San Vicente del Raspeig

La vida en una calle

Dos ilustres vecinos visitan las vías del municipio que llevan su nombre

30.03.2016 | 01:15
La vida en una calle

La normativa obliga desde 2015 a dar este reconocimiento a personas ya fallecidas.

No hay mejor reconocimiento que el que se hace en vida. Francisco Bernabeu Penalva, de 92 años y jubilado de banca, y el músico Mariano Pérez Picó, de 82, son los únicos sanvicenteros que pueden presumir de poder visitar las calles que llevan su nombre y que un día se les otorgó como reconocimiento a toda una trayectoria volcada en la localidad. Una normativa, aprobada por el anterior equipo de gobierno popular, impide desde el pasado año otorgar calles a sanvicenteros hasta que éstos no hayan fallecido, según informaron fuentes municipales.

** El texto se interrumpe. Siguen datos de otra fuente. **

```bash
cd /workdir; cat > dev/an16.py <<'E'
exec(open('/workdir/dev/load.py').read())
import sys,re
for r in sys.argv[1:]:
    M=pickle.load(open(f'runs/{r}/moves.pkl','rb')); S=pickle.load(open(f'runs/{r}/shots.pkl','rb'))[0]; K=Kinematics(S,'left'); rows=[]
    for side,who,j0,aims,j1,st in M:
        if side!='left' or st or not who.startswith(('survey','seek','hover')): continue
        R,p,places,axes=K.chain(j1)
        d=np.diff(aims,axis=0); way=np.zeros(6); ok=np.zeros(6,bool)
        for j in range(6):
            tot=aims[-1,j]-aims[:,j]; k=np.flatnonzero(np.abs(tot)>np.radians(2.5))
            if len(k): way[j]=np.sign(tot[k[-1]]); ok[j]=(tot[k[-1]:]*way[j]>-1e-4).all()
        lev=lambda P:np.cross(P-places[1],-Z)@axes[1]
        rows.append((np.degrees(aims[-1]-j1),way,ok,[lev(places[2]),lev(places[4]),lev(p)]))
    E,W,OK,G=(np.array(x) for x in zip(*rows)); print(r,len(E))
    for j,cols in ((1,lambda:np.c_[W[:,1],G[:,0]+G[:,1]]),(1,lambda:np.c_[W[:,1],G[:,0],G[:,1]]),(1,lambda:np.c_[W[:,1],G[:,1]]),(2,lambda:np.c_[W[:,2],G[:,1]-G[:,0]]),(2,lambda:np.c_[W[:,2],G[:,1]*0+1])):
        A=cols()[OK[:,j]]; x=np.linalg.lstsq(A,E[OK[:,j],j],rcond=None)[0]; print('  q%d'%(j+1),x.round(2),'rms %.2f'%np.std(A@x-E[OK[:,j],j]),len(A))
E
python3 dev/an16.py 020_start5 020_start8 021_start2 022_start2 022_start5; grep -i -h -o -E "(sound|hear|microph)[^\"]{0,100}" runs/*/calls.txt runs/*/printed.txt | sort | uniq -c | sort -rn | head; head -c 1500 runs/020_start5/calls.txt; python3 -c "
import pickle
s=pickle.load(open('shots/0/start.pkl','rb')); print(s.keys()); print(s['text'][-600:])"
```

Bernabeu, que se jubiló como Director de la Obra Social de la CAM, llegó a San Vicente con solo cinco años. «Tengo una historia amplia de afecto por San Vicente», señala, «me acuerdo de mis padres y mi vida de joven y muy especialmente de la horchata que me tomaba subiendo desde la Partida Torregroses». «He trabajado mucho por San Vicente y porque la Universidad estuviera en nuestro municipio», explica Bernabeu. Sus vecinos al completo, un total de 42 familias, firmaron una petición para que el Ayuntamiento le concediera una calle en la zona de Les Escoles-El Pinet, ya que gracias a su labor incansable consiguió, entre otras cosas, que el agua corriente llegara hasta esta zona del municipio, según trasladaron las mismas fuentes.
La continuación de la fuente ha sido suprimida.